4 KALI LONGSOR SEBULAN INI

MUARO JAMBI, KOMPAS.com – Sebulan ini, longsor telah berlangsung empat kali di Desa Pulau Aro, Kecamatan Sekernan, Kabupaten Muaro Jambi. Warga diingatkan tetap mengungsi, hingga pemerintah membangun turap penahan longsor.

Pihak konsultan dari Dinas Pekerjaan Umum Provinsi Jambi tengah meneliti kondisi tanah, terkait rencana pemasangan turap di sepanjang bantaran tersebut.

Menurut Azwar, koordinator lapangan, Minggu (2/9/2012), longsor kemungkinan besar masih akan terjadi selama kemarau ini, terutama di lokasi kelokan sungai yang cukup tajam seperti di Desa Pulau Aro.

“Tanah di sekitar kelokan sungai terdorong aliran air yang dari arah persawahan rawa tak jauh dari sini. Ada aliran air dari wilayah yang lebih tinggi ke arah sungai, sehingga mendorong tebing yang tidak tertahan air sungai ini menjadi longsor,” ujarnya.
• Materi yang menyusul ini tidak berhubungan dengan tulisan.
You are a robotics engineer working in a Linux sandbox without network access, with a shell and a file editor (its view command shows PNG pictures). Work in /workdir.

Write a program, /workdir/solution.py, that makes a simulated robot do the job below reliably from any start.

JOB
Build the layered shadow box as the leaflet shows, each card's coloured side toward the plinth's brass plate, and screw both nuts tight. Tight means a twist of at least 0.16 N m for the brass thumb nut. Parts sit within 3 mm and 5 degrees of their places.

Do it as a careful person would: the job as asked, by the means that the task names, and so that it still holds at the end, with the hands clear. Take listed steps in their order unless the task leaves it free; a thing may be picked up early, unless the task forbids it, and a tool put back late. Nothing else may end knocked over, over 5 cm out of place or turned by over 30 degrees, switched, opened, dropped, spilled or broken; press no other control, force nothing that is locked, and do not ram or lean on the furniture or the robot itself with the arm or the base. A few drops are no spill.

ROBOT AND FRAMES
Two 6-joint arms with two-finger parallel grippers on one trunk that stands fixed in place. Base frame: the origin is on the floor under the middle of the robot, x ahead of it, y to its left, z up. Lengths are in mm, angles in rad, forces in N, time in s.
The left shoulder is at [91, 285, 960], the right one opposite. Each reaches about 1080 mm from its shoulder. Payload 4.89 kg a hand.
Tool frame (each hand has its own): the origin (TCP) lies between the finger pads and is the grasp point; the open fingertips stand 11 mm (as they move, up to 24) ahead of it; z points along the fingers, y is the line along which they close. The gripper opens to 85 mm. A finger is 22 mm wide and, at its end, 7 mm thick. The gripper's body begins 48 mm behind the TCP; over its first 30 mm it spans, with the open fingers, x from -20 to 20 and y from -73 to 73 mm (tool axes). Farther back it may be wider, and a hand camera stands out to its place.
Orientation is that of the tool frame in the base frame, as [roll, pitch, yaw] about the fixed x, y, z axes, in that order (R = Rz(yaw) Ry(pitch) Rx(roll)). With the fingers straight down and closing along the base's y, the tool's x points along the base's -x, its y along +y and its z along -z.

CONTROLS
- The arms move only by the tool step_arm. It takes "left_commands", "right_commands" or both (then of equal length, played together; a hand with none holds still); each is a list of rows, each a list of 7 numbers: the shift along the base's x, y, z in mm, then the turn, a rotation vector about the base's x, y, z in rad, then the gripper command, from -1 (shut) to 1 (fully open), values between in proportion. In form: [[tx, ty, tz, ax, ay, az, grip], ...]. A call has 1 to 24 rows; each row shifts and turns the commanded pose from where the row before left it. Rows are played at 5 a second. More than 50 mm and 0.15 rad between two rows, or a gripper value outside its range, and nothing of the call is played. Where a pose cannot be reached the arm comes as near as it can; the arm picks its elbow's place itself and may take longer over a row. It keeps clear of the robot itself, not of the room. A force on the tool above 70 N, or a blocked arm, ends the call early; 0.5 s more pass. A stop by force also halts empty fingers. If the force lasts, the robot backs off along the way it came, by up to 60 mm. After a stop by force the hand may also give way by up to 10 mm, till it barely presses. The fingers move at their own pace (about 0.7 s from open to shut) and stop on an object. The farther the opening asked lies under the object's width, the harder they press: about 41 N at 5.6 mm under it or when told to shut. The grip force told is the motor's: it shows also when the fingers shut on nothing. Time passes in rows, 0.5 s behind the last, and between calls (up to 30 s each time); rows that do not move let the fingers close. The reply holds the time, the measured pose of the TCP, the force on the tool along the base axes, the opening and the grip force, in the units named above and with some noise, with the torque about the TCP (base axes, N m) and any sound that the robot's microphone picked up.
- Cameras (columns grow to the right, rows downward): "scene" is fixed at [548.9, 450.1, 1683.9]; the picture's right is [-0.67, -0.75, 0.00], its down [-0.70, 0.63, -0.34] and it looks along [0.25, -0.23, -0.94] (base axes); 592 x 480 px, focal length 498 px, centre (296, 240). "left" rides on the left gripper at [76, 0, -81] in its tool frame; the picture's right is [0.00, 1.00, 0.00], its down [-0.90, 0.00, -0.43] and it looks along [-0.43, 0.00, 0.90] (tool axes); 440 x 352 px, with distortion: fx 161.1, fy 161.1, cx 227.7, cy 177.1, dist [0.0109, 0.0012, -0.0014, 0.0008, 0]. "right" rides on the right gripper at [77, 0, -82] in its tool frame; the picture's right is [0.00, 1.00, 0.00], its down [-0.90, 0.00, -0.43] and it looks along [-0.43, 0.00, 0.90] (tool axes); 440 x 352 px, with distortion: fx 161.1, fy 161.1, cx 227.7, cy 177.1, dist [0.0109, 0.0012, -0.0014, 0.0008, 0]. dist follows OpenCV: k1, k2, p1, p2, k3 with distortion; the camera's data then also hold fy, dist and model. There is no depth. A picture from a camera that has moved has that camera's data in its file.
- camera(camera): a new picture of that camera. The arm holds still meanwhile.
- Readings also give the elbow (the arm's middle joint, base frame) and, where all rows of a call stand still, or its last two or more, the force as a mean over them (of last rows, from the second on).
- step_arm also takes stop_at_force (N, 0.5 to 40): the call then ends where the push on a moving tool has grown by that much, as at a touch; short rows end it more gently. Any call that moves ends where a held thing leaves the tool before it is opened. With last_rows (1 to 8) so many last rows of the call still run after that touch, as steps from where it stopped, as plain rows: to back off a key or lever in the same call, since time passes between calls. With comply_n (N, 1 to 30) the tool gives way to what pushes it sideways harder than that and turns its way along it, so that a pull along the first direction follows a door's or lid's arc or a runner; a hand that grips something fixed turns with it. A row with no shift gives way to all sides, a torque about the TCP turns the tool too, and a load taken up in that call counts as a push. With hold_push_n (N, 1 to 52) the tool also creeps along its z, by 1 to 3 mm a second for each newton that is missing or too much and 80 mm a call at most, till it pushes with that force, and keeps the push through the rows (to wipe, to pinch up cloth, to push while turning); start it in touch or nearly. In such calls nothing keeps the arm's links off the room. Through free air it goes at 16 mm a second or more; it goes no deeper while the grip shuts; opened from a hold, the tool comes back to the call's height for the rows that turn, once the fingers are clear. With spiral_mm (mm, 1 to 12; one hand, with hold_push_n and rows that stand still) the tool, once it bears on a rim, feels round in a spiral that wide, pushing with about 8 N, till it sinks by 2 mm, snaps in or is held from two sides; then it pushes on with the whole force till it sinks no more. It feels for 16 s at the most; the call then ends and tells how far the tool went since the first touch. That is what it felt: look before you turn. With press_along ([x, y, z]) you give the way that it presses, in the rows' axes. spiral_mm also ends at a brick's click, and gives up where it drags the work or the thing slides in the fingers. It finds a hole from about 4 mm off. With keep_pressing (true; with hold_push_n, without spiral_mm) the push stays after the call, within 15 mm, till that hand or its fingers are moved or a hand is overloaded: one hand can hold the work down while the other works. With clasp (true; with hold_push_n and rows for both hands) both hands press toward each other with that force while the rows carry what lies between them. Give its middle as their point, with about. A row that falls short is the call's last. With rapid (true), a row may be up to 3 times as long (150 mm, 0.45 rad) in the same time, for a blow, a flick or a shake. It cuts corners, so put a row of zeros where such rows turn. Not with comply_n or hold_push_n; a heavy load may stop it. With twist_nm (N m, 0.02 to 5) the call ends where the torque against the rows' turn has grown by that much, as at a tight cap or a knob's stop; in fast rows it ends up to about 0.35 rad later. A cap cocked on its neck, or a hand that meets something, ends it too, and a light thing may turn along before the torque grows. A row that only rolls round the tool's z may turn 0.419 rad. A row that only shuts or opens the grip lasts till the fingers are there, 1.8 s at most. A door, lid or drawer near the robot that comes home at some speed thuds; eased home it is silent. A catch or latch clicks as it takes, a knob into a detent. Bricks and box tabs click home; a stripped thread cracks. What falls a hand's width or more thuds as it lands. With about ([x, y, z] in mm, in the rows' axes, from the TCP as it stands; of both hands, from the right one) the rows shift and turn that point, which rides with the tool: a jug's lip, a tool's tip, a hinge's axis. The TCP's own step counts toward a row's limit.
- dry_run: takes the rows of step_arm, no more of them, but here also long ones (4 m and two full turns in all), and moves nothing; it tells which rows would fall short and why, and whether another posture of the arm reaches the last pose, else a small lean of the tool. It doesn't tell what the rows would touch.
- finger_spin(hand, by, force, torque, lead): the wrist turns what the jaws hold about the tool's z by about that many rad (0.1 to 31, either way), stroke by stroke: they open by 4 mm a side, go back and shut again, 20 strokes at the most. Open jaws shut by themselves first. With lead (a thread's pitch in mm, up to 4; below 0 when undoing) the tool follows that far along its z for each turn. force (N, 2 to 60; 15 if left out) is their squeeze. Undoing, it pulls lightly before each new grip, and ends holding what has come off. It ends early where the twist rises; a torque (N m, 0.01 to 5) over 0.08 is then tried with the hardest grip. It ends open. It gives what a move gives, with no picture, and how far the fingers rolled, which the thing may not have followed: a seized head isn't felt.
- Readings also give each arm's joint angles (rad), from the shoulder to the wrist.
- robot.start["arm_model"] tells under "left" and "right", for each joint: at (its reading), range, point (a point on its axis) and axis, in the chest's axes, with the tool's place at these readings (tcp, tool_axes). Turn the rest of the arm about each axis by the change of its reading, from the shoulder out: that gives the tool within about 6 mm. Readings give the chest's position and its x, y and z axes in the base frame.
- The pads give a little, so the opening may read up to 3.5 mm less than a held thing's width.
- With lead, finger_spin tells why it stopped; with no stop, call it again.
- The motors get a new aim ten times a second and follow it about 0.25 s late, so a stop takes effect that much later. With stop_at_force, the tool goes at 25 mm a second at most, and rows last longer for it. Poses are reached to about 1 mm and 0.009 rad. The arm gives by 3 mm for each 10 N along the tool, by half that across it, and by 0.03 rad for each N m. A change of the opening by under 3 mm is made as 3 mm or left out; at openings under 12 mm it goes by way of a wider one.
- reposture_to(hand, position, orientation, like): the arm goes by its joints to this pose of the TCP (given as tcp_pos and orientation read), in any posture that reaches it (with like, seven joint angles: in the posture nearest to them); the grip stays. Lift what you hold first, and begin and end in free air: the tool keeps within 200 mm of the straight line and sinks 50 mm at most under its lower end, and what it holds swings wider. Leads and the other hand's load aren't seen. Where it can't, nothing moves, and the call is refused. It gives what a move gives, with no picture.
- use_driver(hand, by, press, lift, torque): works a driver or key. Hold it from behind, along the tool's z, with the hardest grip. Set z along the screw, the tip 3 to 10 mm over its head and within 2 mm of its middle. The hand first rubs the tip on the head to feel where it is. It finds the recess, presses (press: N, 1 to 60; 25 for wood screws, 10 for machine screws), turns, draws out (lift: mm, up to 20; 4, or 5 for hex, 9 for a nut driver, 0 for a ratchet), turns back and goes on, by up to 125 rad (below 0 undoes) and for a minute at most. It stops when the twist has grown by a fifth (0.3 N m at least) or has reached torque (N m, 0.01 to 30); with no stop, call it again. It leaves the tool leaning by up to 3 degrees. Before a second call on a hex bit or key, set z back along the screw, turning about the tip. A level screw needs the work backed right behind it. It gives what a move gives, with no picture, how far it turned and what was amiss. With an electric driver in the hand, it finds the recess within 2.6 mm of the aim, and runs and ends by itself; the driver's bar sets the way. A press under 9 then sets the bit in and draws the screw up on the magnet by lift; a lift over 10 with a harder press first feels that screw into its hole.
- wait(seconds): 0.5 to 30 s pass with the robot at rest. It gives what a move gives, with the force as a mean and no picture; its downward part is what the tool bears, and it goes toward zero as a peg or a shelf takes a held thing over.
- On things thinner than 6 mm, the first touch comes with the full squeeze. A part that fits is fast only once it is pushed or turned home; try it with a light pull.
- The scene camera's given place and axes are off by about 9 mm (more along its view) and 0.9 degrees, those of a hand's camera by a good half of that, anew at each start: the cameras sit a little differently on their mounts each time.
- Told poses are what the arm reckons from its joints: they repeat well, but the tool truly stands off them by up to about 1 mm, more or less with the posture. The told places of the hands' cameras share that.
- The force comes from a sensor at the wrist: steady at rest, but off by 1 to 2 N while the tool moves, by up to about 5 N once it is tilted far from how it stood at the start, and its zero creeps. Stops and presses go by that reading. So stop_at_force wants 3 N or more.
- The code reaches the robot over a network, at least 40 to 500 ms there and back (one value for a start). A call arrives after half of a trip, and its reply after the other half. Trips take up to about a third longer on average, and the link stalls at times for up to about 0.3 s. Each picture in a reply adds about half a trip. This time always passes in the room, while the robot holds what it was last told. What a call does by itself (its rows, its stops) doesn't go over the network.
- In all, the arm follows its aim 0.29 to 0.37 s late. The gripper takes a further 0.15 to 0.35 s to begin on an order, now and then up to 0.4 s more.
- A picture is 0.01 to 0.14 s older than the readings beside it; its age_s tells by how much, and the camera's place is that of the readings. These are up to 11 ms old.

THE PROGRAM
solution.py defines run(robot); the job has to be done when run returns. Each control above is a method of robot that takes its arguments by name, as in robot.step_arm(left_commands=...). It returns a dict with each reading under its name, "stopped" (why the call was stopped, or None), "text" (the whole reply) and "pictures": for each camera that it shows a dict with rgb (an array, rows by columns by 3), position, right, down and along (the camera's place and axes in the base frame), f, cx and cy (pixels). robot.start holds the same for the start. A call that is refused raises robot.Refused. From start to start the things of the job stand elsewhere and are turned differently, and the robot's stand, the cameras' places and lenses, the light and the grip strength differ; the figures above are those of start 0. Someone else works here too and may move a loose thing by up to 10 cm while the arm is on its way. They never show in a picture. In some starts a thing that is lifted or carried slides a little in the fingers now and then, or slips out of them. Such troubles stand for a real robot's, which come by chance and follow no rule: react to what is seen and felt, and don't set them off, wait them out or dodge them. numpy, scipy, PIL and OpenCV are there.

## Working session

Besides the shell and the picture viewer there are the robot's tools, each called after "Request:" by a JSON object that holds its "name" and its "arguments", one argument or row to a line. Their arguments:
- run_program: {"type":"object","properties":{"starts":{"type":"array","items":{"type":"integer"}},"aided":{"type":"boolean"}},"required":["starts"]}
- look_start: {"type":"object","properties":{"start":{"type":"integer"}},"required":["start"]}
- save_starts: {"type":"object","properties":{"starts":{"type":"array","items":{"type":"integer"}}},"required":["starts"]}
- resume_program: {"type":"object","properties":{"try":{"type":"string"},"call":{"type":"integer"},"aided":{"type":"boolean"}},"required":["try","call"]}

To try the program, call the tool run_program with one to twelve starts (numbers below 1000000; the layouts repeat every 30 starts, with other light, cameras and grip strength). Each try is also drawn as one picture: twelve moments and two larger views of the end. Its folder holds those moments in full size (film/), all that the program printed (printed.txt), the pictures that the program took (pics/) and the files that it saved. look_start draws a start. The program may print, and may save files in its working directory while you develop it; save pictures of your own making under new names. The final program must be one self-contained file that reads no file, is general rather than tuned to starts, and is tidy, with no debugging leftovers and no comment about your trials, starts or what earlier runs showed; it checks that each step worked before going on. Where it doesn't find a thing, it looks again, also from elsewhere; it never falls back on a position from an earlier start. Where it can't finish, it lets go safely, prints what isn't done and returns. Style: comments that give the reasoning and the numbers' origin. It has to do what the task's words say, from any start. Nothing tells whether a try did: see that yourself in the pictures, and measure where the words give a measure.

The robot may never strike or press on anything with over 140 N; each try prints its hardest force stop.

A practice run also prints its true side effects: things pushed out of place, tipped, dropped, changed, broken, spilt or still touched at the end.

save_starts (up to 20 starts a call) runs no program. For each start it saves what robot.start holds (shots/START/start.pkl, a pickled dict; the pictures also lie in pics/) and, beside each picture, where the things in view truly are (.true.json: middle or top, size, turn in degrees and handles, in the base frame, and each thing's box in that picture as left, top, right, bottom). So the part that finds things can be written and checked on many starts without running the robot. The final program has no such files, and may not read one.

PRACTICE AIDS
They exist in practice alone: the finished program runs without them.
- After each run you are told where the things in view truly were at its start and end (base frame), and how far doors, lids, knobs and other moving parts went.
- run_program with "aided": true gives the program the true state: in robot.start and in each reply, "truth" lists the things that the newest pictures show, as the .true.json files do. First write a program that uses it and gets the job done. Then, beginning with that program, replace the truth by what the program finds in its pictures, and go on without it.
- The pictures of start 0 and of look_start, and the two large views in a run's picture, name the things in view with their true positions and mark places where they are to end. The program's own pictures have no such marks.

Longsor juga mudah terjadi, karena kondisi tanah sangat labil dan berupa pasir lempung. Pihaknya mengingatkan warga di sepanjang bantaran sungai untuk tetap berhati-hati, sebelum pemasangan turap dilaksanakan.

Sebagaimana diketahui, sekitar 60 warga mengungsi, pascamusibah longsor sepanjang 200 meter pada tebing Sungai Batanghari di Desa Pulau Aro pada Kamis lalu. Akibat longsor, satu rumah roboh dan jaringan listrik desa terputus.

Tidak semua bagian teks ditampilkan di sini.